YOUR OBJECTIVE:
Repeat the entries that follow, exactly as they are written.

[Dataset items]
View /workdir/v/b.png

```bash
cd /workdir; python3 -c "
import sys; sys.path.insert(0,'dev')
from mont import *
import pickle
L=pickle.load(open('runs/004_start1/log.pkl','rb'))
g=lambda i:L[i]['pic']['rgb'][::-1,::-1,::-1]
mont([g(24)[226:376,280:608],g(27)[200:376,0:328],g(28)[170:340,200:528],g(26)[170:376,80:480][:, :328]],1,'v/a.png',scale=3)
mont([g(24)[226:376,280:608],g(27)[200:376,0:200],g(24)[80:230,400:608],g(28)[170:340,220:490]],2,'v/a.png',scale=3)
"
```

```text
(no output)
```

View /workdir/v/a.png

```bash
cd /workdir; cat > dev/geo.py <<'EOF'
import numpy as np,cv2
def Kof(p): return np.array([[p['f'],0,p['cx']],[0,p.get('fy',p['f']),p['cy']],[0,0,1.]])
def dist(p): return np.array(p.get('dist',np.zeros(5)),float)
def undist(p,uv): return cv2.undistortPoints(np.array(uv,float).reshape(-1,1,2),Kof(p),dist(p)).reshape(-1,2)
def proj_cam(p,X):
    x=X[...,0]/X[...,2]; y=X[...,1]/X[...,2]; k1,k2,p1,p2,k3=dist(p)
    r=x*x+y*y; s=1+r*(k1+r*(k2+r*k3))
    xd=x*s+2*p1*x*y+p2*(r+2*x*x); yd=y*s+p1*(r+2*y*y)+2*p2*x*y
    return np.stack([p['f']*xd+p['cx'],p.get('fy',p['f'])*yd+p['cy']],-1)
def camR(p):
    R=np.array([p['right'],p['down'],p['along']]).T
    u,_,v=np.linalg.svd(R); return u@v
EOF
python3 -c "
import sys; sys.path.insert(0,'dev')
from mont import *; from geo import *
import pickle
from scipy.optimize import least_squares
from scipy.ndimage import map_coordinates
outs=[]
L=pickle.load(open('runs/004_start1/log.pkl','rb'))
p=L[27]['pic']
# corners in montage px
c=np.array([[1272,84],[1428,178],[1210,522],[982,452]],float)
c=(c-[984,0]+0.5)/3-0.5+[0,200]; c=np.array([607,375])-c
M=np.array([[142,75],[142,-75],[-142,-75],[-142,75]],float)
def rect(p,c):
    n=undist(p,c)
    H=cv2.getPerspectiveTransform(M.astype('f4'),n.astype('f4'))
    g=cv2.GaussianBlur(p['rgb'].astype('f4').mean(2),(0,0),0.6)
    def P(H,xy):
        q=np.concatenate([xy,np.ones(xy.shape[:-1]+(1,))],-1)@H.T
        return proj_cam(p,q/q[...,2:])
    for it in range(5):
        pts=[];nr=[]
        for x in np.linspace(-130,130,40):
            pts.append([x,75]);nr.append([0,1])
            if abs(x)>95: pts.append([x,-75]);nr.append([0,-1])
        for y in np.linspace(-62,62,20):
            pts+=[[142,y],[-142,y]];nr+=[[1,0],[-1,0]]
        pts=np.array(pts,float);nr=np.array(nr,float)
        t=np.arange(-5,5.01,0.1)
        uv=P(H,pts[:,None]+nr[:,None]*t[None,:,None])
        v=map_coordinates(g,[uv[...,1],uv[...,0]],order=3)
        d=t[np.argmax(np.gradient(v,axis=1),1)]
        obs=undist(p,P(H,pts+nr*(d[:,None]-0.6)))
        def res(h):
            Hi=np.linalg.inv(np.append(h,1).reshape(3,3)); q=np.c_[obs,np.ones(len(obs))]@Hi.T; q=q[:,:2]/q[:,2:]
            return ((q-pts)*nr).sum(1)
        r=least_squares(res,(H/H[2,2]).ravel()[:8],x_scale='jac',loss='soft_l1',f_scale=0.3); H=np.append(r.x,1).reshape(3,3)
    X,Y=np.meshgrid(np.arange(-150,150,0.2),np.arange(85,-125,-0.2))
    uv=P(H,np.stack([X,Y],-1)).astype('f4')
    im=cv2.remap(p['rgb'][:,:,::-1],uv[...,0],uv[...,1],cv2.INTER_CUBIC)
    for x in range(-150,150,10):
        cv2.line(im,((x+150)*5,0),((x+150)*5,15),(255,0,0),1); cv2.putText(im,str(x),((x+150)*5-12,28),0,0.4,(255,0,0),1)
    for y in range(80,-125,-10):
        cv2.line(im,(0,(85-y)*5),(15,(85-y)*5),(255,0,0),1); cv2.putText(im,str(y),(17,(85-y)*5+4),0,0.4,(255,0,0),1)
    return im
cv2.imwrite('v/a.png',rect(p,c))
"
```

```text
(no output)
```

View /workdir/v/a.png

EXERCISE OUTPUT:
View /workdir/v/b.png

```bash
cd /workdir; python3 -c "
import sys; sys.path.insert(0,'dev')
from mont import *
import pickle
L=pickle.load(open('runs/004_start1/log.pkl','rb'))
g=lambda i:L[i]['pic']['rgb'][::-1,::-1,::-1]
mont([g(24)[226:376,280:608],g(27)[200:376,0:328],g(28)[170:340,200:528],g(26)[170:376,80:480][:, :328]],1,'v/a.png',scale=3)
mont([g(24)[226:376,280:608],g(27)[200:376,0:200],g(24)[80:230,400:608],g(28)[170:340,220:490]],2,'v/a.png',scale=3)
"
```

```text
(no output)
```

View /workdir/v/a.png

```bash
cd /workdir; cat > dev/geo.py <<'EOF'
import numpy as np,cv2
def Kof(p): return np.array([[p['f'],0,p['cx']],[0,p.get('fy',p['f']),p['cy']],[0,0,1.]])
def dist(p): return np.array(p.get('dist',np.zeros(5)),float)
def undist(p,uv): return cv2.undistortPoints(np.array(uv,float).reshape(-1,1,2),Kof(p),dist(p)).reshape(-1,2)
def proj_cam(p,X):
    x=X[...,0]/X[...,2]; y=X[...,1]/X[...,2]; k1,k2,p1,p2,k3=dist(p)
    r=x*x+y*y; s=1+r*(k1+r*(k2+r*k3))
    xd=x*s+2*p1*x*y+p2*(r+2*x*x); yd=y*s+p1*(r+2*y*y)+2*p2*x*y
    return np.stack([p['f']*xd+p['cx'],p.get('fy',p['f'])*yd+p['cy']],-1)
def camR(p):
    R=np.array([p['right'],p['down'],p['along']]).T
    u,_,v=np.linalg.svd(R); return u@v
EOF
python3 -c "
import sys; sys.path.insert(0,'dev')
from mont import *; from geo import *
import pickle
from scipy.optimize import least_squares
from scipy.ndimage import map_coordinates
outs=[]
L=pickle.load(open('runs/004_start1/log.pkl','rb'))
p=L[27]['pic']
# corners in montage px
c=np.array([[1272,84],[1428,178],[1210,522],[982,452]],float)
c=(c-[984,0]+0.5)/3-0.5+[0,200]; c=np.array([607,375])-c
M=np.array([[142,75],[142,-75],[-142,-75],[-142,75]],float)
def rect(p,c):
    n=undist(p,c)
    H=cv2.getPerspectiveTransform(M.astype('f4'),n.astype('f4'))
    g=cv2.GaussianBlur(p['rgb'].astype('f4').mean(2),(0,0),0.6)
    def P(H,xy):
        q=np.concatenate([xy,np.ones(xy.shape[:-1]+(1,))],-1)@H.T
        return proj_cam(p,q/q[...,2:])
    for it in range(5):
        pts=[];nr=[]
        for x in np.linspace(-130,130,40):
            pts.append([x,75]);nr.append([0,1])
            if abs(x)>95: pts.append([x,-75]);nr.append([0,-1])
        for y in np.linspace(-62,62,20):
            pts+=[[142,y],[-142,y]];nr+=[[1,0],[-1,0]]
        pts=np.array(pts,float);nr=np.array(nr,float)
        t=np.arange(-5,5.01,0.1)
        uv=P(H,pts[:,None]+nr[:,None]*t[None,:,None])
        v=map_coordinates(g,[uv[...,1],uv[...,0]],order=3)
        d=t[np.argmax(np.gradient(v,axis=1),1)]
        obs=undist(p,P(H,pts+nr*(d[:,None]-0.6)))
        def res(h):
            Hi=np.linalg.inv(np.append(h,1).reshape(3,3)); q=np.c_[obs,np.ones(len(obs))]@Hi.T; q=q[:,:2]/q[:,2:]
            return ((q-pts)*nr).sum(1)
        r=least_squares(res,(H/H[2,2]).ravel()[:8],x_scale='jac',loss='soft_l1',f_scale=0.3); H=np.append(r.x,1).reshape(3,3)
    X,Y=np.meshgrid(np.arange(-150,150,0.2),np.arange(85,-125,-0.2))
    uv=P(H,np.stack([X,Y],-1)).astype('f4')
    im=cv2.remap(p['rgb'][:,:,::-1],uv[...,0],uv[...,1],cv2.INTER_CUBIC)
    for x in range(-150,150,10):
        cv2.line(im,((x+150)*5,0),((x+150)*5,15),(255,0,0),1); cv2.putText(im,str(x),((x+150)*5-12,28),0,0.4,(255,0,0),1)
    for y in range(80,-125,-10):
        cv2.line(im,(0,(85-y)*5),(15,(85-y)*5),(255,0,0),1); cv2.putText(im,str(y),(17,(85-y)*5+4),0,0.4,(255,0,0),1)
    return im
cv2.imwrite('v/a.png',rect(p,c))
"
```

```text
(no output)
```

View /workdir/v/a.png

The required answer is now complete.